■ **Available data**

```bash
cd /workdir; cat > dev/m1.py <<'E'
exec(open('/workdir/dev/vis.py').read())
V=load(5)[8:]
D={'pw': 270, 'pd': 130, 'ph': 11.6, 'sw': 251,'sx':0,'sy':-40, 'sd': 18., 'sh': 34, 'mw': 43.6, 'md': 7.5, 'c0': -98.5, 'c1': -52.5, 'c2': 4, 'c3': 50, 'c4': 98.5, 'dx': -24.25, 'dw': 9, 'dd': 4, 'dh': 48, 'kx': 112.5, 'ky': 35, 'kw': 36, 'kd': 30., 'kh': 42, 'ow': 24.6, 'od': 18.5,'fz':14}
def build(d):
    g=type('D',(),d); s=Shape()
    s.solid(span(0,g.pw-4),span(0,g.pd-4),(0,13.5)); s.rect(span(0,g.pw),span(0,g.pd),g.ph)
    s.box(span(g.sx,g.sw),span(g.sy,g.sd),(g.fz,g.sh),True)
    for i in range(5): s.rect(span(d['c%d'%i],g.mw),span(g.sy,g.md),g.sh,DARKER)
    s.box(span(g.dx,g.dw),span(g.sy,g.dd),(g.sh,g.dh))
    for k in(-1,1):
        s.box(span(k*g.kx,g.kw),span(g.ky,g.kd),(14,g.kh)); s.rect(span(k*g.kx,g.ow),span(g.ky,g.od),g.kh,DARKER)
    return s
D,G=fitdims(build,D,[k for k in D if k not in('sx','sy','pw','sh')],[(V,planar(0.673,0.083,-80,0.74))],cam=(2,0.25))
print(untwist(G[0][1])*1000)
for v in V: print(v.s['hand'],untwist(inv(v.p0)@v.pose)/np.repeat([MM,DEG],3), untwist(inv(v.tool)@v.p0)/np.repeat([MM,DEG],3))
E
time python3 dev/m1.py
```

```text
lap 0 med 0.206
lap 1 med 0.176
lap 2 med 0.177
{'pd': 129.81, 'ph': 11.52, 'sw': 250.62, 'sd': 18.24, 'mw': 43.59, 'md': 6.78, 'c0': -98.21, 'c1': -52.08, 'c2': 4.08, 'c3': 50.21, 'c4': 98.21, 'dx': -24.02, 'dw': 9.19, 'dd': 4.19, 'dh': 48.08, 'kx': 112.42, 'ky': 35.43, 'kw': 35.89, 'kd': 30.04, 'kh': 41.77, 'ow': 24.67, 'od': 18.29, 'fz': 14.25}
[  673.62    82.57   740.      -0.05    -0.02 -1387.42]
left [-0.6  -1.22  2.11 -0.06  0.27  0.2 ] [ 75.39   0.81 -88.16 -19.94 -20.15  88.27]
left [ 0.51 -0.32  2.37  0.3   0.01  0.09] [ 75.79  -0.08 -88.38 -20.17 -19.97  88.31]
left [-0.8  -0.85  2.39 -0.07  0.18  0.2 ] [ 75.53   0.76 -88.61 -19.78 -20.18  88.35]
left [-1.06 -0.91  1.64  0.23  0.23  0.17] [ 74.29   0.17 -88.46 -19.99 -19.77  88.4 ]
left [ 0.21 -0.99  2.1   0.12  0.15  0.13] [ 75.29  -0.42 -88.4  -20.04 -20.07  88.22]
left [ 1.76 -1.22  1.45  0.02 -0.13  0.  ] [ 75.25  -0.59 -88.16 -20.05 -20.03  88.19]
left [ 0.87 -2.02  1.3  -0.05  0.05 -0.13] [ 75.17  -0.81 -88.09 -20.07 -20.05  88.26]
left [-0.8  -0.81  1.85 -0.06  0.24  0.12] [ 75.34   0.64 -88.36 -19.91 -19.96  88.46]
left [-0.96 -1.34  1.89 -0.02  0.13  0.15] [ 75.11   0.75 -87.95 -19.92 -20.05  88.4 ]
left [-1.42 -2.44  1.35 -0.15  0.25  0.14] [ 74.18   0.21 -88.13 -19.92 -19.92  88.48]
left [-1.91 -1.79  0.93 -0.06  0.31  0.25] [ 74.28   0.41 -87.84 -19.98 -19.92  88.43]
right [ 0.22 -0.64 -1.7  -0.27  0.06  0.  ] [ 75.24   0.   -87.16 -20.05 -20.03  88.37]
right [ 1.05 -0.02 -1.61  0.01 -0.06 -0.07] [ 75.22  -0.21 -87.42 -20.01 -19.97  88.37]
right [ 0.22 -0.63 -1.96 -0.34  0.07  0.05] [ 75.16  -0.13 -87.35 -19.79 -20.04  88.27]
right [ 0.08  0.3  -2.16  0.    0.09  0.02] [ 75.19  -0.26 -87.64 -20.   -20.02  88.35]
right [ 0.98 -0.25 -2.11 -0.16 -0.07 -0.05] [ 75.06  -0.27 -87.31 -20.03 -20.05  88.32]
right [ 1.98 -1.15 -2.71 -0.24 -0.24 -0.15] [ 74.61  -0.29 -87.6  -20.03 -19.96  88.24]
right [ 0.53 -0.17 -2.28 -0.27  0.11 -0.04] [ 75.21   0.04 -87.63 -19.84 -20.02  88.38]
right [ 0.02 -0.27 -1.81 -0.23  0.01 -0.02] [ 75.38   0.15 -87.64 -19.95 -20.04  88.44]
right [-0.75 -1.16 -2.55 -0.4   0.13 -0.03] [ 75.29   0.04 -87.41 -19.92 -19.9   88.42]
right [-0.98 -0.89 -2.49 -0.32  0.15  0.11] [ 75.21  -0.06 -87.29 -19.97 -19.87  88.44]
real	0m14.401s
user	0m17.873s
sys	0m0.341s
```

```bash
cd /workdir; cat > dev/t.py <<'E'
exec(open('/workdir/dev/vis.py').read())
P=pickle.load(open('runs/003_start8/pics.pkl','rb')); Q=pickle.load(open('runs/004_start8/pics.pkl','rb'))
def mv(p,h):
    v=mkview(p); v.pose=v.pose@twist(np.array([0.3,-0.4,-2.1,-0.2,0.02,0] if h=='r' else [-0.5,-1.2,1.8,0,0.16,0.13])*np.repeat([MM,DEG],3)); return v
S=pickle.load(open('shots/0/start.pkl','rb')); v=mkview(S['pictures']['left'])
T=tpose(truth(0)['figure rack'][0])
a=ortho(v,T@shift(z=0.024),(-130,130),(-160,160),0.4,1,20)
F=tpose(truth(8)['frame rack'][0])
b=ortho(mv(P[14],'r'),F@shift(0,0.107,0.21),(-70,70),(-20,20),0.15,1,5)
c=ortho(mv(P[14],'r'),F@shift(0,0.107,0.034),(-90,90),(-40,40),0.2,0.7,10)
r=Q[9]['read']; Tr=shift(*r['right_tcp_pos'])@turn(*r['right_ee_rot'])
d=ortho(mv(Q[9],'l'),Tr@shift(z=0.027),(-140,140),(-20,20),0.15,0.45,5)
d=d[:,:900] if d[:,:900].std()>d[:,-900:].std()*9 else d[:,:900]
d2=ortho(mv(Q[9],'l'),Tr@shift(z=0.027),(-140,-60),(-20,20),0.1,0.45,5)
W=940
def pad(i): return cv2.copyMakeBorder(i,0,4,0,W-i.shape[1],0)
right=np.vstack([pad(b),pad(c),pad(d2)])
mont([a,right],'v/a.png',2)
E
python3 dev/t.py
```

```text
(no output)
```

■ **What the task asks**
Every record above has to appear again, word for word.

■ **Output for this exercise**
```bash
cd /workdir; cat > dev/m1.py <<'E'
exec(open('/workdir/dev/vis.py').read())
V=load(5)[8:]
D={'pw': 270, 'pd': 130, 'ph': 11.6, 'sw': 251,'sx':0,'sy':-40, 'sd': 18., 'sh': 34, 'mw': 43.6, 'md': 7.5, 'c0': -98.5, 'c1': -52.5, 'c2': 4, 'c3': 50, 'c4': 98.5, 'dx': -24.25, 'dw': 9, 'dd': 4, 'dh': 48, 'kx': 112.5, 'ky': 35, 'kw': 36, 'kd': 30., 'kh': 42, 'ow': 24.6, 'od': 18.5,'fz':14}
def build(d):
    g=type('D',(),d); s=Shape()
    s.solid(span(0,g.pw-4),span(0,g.pd-4),(0,13.5)); s.rect(span(0,g.pw),span(0,g.pd),g.ph)
    s.box(span(g.sx,g.sw),span(g.sy,g.sd),(g.fz,g.sh),True)
    for i in range(5): s.rect(span(d['c%d'%i],g.mw),span(g.sy,g.md),g.sh,DARKER)
    s.box(span(g.dx,g.dw),span(g.sy,g.dd),(g.sh,g.dh))
    for k in(-1,1):
        s.box(span(k*g.kx,g.kw),span(g.ky,g.kd),(14,g.kh)); s.rect(span(k*g.kx,g.ow),span(g.ky,g.od),g.kh,DARKER)
    return s
D,G=fitdims(build,D,[k for k in D if k not in('sx','sy','pw','sh')],[(V,planar(0.673,0.083,-80,0.74))],cam=(2,0.25))
print(untwist(G[0][1])*1000)
for v in V: print(v.s['hand'],untwist(inv(v.p0)@v.pose)/np.repeat([MM,DEG],3), untwist(inv(v.tool)@v.p0)/np.repeat([MM,DEG],3))
E
time python3 dev/m1.py
```

```text
lap 0 med 0.206
lap 1 med 0.176
lap 2 med 0.177
{'pd': 129.81, 'ph': 11.52, 'sw': 250.62, 'sd': 18.24, 'mw': 43.59, 'md': 6.78, 'c0': -98.21, 'c1': -52.08, 'c2': 4.08, 'c3': 50.21, 'c4': 98.21, 'dx': -24.02, 'dw': 9.19, 'dd': 4.19, 'dh': 48.08, 'kx': 112.42, 'ky': 35.43, 'kw': 35.89, 'kd': 30.04, 'kh': 41.77, 'ow': 24.67, 'od': 18.29, 'fz': 14.25}
[  673.62    82.57   740.      -0.05    -0.02 -1387.42]
left [-0.6  -1.22  2.11 -0.06  0.27  0.2 ] [ 75.39   0.81 -88.16 -19.94 -20.15  88.27]
left [ 0.51 -0.32  2.37  0.3   0.01  0.09] [ 75.79  -0.08 -88.38 -20.17 -19.97  88.31]
left [-0.8  -0.85  2.39 -0.07  0.18  0.2 ] [ 75.53   0.76 -88.61 -19.78 -20.18  88.35]
left [-1.06 -0.91  1.64  0.23  0.23  0.17] [ 74.29   0.17 -88.46 -19.99 -19.77  88.4 ]
left [ 0.21 -0.99  2.1   0.12  0.15  0.13] [ 75.29  -0.42 -88.4  -20.04 -20.07  88.22]
left [ 1.76 -1.22  1.45  0.02 -0.13  0.  ] [ 75.25  -0.59 -88.16 -20.05 -20.03  88.19]
left [ 0.87 -2.02  1.3  -0.05  0.05 -0.13] [ 75.17  -0.81 -88.09 -20.07 -20.05  88.26]
left [-0.8  -0.81  1.85 -0.06  0.24  0.12] [ 75.34   0.64 -88.36 -19.91 -19.96  88.46]
left [-0.96 -1.34  1.89 -0.02  0.13  0.15] [ 75.11   0.75 -87.95 -19.92 -20.05  88.4 ]
left [-1.42 -2.44  1.35 -0.15  0.25  0.14] [ 74.18   0.21 -88.13 -19.92 -19.92  88.48]
left [-1.91 -1.79  0.93 -0.06  0.31  0.25] [ 74.28   0.41 -87.84 -19.98 -19.92  88.43]
right [ 0.22 -0.64 -1.7  -0.27  0.06  0.  ] [ 75.24   0.   -87.16 -20.05 -20.03  88.37]
right [ 1.05 -0.02 -1.61  0.01 -0.06 -0.07] [ 75.22  -0.21 -87.42 -20.01 -19.97  88.37]
right [ 0.22 -0.63 -1.96 -0.34  0.07  0.05] [ 75.16  -0.13 -87.35 -19.79 -20.04  88.27]
right [ 0.08  0.3  -2.16  0.    0.09  0.02] [ 75.19  -0.26 -87.64 -20.   -20.02  88.35]
right [ 0.98 -0.25 -2.11 -0.16 -0.07 -0.05] [ 75.06  -0.27 -87.31 -20.03 -20.05  88.32]
right [ 1.98 -1.15 -2.71 -0.24 -0.24 -0.15] [ 74.61  -0.29 -87.6  -20.03 -19.96  88.24]
right [ 0.53 -0.17 -2.28 -0.27  0.11 -0.04] [ 75.21   0.04 -87.63 -19.84 -20.02  88.38]
right [ 0.02 -0.27 -1.81 -0.23  0.01 -0.02] [ 75.38   0.15 -87.64 -19.95 -20.04  88.44]
right [-0.75 -1.16 -2.55 -0.4   0.13 -0.03] [ 75.29   0.04 -87.41 -19.92 -19.9   88.42]
right [-0.98 -0.89 -2.49 -0.32  0.15  0.11] [ 75.21  -0.06 -87.29 -19.97 -19.87  88.44]
real	0m14.401s
user	0m17.873s
sys	0m0.341s
```

```bash
cd /workdir; cat > dev/t.py <<'E'
exec(open('/workdir/dev/vis.py').read())
P=pickle.load(open('runs/003_start8/pics.pkl','rb')); Q=pickle.load(open('runs/004_start8/pics.pkl','rb'))
def mv(p,h):
    v=mkview(p); v.pose=v.pose@twist(np.array([0.3,-0.4,-2.1,-0.2,0.02,0] if h=='r' else [-0.5,-1.2,1.8,0,0.16,0.13])*np.repeat([MM,DEG],3)); return v
S=pickle.load(open('shots/0/start.pkl','rb')); v=mkview(S['pictures']['left'])
T=tpose(truth(0)['figure rack'][0])
a=ortho(v,T@shift(z=0.024),(-130,130),(-160,160),0.4,1,20)
F=tpose(truth(8)['frame rack'][0])
b=ortho(mv(P[14],'r'),F@shift(0,0.107,0.21),(-70,70),(-20,20),0.15,1,5)
c=ortho(mv(P[14],'r'),F@shift(0,0.107,0.034),(-90,90),(-40,40),0.2,0.7,10)
r=Q[9]['read']; Tr=shift(*r['right_tcp_pos'])@turn(*r['right_ee_rot'])
d=ortho(mv(Q[9],'l'),Tr@shift(z=0.027),(-140,140),(-20,20),0.15,0.45,5)
d=d[:,:900] if d[:,:900].std()>d[:,-900:].std()*9 else d[:,:900]
d2=ortho(mv(Q[9],'l'),Tr@shift(z=0.027),(-140,-60),(-20,20),0.1,0.45,5)
W=940
def pad(i): return cv2.copyMakeBorder(i,0,4,0,W-i.shape[1],0)
right=np.vstack([pad(b),pad(c),pad(d2)])
mont([a,right],'v/a.png',2)
E
python3 dev/t.py
```

```text
(no output)
```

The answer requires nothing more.